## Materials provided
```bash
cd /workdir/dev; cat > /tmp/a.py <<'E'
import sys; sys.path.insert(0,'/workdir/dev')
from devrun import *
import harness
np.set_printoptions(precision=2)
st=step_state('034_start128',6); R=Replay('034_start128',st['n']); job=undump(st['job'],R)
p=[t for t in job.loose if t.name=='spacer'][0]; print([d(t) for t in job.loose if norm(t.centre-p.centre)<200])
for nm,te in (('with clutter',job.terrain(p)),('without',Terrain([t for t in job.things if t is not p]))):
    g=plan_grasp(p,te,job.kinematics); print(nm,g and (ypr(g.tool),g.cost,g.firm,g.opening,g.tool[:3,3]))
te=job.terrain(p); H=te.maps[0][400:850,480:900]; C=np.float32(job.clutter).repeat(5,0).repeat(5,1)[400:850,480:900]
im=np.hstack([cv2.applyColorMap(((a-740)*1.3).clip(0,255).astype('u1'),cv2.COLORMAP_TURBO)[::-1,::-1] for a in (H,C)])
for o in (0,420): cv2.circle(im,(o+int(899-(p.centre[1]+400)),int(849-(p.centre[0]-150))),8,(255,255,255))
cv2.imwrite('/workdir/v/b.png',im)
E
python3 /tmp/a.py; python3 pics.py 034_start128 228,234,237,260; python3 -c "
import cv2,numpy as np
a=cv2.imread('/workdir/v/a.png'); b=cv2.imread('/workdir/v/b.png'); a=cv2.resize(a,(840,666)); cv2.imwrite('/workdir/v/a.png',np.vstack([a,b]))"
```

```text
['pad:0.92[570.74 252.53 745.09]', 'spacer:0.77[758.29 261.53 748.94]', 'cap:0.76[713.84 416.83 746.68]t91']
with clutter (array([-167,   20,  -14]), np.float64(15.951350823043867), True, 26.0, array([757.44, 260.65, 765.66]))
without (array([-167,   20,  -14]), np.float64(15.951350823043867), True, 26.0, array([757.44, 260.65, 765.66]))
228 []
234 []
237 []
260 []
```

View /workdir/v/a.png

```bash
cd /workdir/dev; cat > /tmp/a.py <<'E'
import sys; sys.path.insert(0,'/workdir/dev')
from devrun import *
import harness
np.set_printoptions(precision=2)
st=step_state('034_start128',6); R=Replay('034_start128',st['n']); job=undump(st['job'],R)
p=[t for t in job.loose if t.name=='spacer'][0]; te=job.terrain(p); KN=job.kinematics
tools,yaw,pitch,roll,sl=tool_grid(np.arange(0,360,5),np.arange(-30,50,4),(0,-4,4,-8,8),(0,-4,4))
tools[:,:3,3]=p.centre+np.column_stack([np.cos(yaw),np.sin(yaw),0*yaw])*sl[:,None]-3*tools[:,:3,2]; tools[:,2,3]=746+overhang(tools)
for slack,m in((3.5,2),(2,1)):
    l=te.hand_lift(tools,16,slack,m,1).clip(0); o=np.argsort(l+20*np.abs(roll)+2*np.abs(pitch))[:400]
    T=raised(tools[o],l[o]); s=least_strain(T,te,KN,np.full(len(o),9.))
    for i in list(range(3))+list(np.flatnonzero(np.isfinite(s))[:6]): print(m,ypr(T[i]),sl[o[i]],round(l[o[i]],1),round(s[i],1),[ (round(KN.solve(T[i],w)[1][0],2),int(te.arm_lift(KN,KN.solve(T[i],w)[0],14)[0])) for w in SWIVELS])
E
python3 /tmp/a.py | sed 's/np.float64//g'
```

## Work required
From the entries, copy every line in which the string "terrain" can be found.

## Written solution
for nm,te in (('with clutter',job.terrain(p)),('without',Terrain([t for t in job.things if t is not p]))):
te=job.terrain(p); H=te.maps[0][400:850,480:900]; C=np.float32(job.clutter).repeat(5,0).repeat(5,1)[400:850,480:900]
p=[t for t in job.loose if t.name=='spacer'][0]; te=job.terrain(p); KN=job.kinematics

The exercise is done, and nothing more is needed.